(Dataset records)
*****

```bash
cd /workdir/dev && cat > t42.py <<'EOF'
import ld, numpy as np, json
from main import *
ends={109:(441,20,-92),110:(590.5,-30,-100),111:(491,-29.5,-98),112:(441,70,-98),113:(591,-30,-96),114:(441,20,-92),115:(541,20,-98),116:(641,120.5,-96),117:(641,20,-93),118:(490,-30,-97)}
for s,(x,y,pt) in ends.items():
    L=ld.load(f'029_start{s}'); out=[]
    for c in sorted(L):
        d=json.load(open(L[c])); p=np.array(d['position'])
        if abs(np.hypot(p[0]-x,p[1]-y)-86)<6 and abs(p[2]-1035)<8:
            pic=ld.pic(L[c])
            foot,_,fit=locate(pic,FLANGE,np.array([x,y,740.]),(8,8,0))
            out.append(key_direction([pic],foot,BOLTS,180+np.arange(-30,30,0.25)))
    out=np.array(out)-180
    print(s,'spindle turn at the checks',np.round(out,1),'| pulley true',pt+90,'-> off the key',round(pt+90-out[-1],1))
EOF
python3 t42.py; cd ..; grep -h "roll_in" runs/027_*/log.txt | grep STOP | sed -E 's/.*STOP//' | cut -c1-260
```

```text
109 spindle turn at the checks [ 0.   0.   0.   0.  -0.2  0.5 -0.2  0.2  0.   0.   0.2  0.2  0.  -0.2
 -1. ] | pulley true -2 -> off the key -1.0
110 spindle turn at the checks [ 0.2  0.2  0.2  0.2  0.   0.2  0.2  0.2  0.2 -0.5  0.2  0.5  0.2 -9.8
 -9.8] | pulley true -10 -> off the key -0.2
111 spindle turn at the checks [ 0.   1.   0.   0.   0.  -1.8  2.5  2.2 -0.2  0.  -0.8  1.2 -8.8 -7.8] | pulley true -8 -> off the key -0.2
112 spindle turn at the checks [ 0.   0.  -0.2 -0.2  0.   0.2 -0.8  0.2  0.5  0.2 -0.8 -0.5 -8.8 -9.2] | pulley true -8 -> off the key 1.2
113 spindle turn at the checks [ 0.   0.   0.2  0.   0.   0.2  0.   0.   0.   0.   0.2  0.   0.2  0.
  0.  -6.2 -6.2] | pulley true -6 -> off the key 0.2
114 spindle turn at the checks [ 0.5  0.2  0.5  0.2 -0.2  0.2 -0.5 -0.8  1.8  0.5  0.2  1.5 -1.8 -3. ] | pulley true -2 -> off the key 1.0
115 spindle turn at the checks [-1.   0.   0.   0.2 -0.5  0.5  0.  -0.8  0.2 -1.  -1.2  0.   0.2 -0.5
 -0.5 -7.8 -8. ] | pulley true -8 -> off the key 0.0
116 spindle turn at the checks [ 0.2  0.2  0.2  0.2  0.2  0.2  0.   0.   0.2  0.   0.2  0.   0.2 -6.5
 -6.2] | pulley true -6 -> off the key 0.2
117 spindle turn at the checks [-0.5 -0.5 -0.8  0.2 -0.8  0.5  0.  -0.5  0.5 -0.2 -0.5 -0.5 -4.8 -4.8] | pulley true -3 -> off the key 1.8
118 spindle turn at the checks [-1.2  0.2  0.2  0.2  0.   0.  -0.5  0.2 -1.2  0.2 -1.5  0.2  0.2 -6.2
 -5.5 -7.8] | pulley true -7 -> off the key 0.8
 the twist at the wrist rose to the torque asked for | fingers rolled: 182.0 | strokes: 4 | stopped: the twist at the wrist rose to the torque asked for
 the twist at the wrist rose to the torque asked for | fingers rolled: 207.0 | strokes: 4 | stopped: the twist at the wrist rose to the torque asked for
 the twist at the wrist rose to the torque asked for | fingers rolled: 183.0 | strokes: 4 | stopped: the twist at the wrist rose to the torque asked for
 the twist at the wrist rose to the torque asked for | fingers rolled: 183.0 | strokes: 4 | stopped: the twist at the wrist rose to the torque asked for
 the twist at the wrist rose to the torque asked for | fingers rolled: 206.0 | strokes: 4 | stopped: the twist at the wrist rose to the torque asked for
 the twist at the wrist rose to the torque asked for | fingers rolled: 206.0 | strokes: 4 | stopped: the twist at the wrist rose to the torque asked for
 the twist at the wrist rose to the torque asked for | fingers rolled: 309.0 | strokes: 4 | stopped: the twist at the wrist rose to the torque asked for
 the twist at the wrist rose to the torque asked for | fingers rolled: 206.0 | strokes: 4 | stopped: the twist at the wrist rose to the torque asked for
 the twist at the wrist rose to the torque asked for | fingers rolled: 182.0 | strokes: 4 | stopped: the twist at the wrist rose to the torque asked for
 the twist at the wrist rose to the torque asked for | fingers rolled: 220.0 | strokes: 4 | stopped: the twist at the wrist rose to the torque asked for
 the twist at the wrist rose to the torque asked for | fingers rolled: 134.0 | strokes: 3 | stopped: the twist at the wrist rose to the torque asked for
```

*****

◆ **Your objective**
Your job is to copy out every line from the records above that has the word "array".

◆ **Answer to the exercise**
        d=json.load(open(L[c])); p=np.array(d['position'])
            foot,_,fit=locate(pic,FLANGE,np.array([x,y,740.]),(8,8,0))
    out=np.array(out)-180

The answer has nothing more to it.